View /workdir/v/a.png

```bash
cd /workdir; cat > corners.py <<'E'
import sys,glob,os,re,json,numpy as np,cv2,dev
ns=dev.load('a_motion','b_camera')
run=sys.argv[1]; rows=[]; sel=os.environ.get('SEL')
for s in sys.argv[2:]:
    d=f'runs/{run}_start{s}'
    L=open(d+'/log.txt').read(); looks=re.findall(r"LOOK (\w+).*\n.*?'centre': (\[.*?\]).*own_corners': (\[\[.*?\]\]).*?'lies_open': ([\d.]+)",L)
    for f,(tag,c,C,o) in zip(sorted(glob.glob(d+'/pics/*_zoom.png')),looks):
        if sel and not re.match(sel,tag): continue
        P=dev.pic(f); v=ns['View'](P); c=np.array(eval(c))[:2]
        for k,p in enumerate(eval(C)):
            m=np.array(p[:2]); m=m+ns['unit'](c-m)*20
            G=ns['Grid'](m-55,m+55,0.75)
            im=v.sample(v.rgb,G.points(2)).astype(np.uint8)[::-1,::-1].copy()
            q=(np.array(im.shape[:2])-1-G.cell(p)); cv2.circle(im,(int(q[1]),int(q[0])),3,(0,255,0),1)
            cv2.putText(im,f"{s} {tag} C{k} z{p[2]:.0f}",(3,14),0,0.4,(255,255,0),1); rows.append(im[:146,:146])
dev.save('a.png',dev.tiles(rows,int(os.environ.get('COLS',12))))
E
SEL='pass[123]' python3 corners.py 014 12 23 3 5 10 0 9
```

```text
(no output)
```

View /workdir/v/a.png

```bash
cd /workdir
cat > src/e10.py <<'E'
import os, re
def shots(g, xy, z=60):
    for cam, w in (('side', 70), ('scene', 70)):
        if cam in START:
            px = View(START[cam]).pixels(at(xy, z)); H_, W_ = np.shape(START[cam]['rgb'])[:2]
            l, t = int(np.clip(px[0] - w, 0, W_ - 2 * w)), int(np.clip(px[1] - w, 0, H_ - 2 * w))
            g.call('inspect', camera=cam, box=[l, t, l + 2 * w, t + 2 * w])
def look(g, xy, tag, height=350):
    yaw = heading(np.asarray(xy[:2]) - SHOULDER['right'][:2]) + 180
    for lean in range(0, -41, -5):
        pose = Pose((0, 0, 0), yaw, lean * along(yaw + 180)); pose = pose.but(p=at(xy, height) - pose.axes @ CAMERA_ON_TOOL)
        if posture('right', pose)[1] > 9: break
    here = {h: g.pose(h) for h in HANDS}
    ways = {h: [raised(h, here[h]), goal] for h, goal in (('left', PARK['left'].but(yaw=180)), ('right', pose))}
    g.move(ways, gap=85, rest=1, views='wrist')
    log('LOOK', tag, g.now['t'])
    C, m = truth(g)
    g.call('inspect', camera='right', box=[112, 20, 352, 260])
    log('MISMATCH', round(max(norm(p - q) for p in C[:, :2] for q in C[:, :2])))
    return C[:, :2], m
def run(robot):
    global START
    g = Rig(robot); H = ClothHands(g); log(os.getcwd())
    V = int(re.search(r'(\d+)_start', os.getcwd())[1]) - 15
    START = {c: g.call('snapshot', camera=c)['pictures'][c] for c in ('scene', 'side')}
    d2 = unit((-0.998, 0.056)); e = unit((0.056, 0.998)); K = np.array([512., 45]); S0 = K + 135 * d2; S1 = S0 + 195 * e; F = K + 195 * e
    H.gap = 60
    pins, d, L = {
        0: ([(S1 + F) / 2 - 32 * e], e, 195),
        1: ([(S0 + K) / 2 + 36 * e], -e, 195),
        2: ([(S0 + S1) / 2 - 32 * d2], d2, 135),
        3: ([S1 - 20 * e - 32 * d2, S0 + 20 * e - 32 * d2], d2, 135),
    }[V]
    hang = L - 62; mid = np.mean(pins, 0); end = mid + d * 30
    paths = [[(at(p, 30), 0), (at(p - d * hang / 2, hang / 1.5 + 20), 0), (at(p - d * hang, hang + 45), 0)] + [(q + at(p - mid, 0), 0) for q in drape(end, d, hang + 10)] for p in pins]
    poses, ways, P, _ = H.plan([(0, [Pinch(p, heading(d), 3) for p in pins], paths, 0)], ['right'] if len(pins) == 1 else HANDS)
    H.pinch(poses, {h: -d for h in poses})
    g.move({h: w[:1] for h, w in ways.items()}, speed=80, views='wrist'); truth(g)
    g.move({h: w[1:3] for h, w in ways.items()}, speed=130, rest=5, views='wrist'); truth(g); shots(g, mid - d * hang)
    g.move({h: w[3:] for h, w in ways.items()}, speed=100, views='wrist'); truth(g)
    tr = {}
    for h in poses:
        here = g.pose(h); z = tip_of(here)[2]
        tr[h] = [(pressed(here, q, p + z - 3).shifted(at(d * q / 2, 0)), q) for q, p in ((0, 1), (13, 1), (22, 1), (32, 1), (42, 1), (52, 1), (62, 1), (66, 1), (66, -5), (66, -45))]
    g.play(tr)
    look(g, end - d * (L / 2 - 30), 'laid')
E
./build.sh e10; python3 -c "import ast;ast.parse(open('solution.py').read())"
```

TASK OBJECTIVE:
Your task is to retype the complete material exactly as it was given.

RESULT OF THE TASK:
View /workdir/v/a.png

```bash
cd /workdir; cat > corners.py <<'E'
import sys,glob,os,re,json,numpy as np,cv2,dev
ns=dev.load('a_motion','b_camera')
run=sys.argv[1]; rows=[]; sel=os.environ.get('SEL')
for s in sys.argv[2:]:
    d=f'runs/{run}_start{s}'
    L=open(d+'/log.txt').read(); looks=re.findall(r"LOOK (\w+).*\n.*?'centre': (\[.*?\]).*own_corners': (\[\[.*?\]\]).*?'lies_open': ([\d.]+)",L)
    for f,(tag,c,C,o) in zip(sorted(glob.glob(d+'/pics/*_zoom.png')),looks):
        if sel and not re.match(sel,tag): continue
        P=dev.pic(f); v=ns['View'](P); c=np.array(eval(c))[:2]
        for k,p in enumerate(eval(C)):
            m=np.array(p[:2]); m=m+ns['unit'](c-m)*20
            G=ns['Grid'](m-55,m+55,0.75)
            im=v.sample(v.rgb,G.points(2)).astype(np.uint8)[::-1,::-1].copy()
            q=(np.array(im.shape[:2])-1-G.cell(p)); cv2.circle(im,(int(q[1]),int(q[0])),3,(0,255,0),1)
            cv2.putText(im,f"{s} {tag} C{k} z{p[2]:.0f}",(3,14),0,0.4,(255,255,0),1); rows.append(im[:146,:146])
dev.save('a.png',dev.tiles(rows,int(os.environ.get('COLS',12))))
E
SEL='pass[123]' python3 corners.py 014 12 23 3 5 10 0 9
```

```text
(no output)
```

View /workdir/v/a.png

```bash
cd /workdir
cat > src/e10.py <<'E'
import os, re
def shots(g, xy, z=60):
    for cam, w in (('side', 70), ('scene', 70)):
        if cam in START:
            px = View(START[cam]).pixels(at(xy, z)); H_, W_ = np.shape(START[cam]['rgb'])[:2]
            l, t = int(np.clip(px[0] - w, 0, W_ - 2 * w)), int(np.clip(px[1] - w, 0, H_ - 2 * w))
            g.call('inspect', camera=cam, box=[l, t, l + 2 * w, t + 2 * w])
def look(g, xy, tag, height=350):
    yaw = heading(np.asarray(xy[:2]) - SHOULDER['right'][:2]) + 180
    for lean in range(0, -41, -5):
        pose = Pose((0, 0, 0), yaw, lean * along(yaw + 180)); pose = pose.but(p=at(xy, height) - pose.axes @ CAMERA_ON_TOOL)
        if posture('right', pose)[1] > 9: break
    here = {h: g.pose(h) for h in HANDS}
    ways = {h: [raised(h, here[h]), goal] for h, goal in (('left', PARK['left'].but(yaw=180)), ('right', pose))}
    g.move(ways, gap=85, rest=1, views='wrist')
    log('LOOK', tag, g.now['t'])
    C, m = truth(g)
    g.call('inspect', camera='right', box=[112, 20, 352, 260])
    log('MISMATCH', round(max(norm(p - q) for p in C[:, :2] for q in C[:, :2])))
    return C[:, :2], m
def run(robot):
    global START
    g = Rig(robot); H = ClothHands(g); log(os.getcwd())
    V = int(re.search(r'(\d+)_start', os.getcwd())[1]) - 15
    START = {c: g.call('snapshot', camera=c)['pictures'][c] for c in ('scene', 'side')}
    d2 = unit((-0.998, 0.056)); e = unit((0.056, 0.998)); K = np.array([512., 45]); S0 = K + 135 * d2; S1 = S0 + 195 * e; F = K + 195 * e
    H.gap = 60
    pins, d, L = {
        0: ([(S1 + F) / 2 - 32 * e], e, 195),
        1: ([(S0 + K) / 2 + 36 * e], -e, 195),
        2: ([(S0 + S1) / 2 - 32 * d2], d2, 135),
        3: ([S1 - 20 * e - 32 * d2, S0 + 20 * e - 32 * d2], d2, 135),
    }[V]
    hang = L - 62; mid = np.mean(pins, 0); end = mid + d * 30
    paths = [[(at(p, 30), 0), (at(p - d * hang / 2, hang / 1.5 + 20), 0), (at(p - d * hang, hang + 45), 0)] + [(q + at(p - mid, 0), 0) for q in drape(end, d, hang + 10)] for p in pins]
    poses, ways, P, _ = H.plan([(0, [Pinch(p, heading(d), 3) for p in pins], paths, 0)], ['right'] if len(pins) == 1 else HANDS)
    H.pinch(poses, {h: -d for h in poses})
    g.move({h: w[:1] for h, w in ways.items()}, speed=80, views='wrist'); truth(g)
    g.move({h: w[1:3] for h, w in ways.items()}, speed=130, rest=5, views='wrist'); truth(g); shots(g, mid - d * hang)
    g.move({h: w[3:] for h, w in ways.items()}, speed=100, views='wrist'); truth(g)
    tr = {}
    for h in poses:
        here = g.pose(h); z = tip_of(here)[2]
        tr[h] = [(pressed(here, q, p + z - 3).shifted(at(d * q / 2, 0)), q) for q, p in ((0, 1), (13, 1), (22, 1), (32, 1), (42, 1), (52, 1), (62, 1), (66, 1), (66, -5), (66, -45))]
    g.play(tr)
    look(g, end - d * (L / 2 - 30), 'laid')
E
./build.sh e10; python3 -c "import ast;ast.parse(open('solution.py').read())"
```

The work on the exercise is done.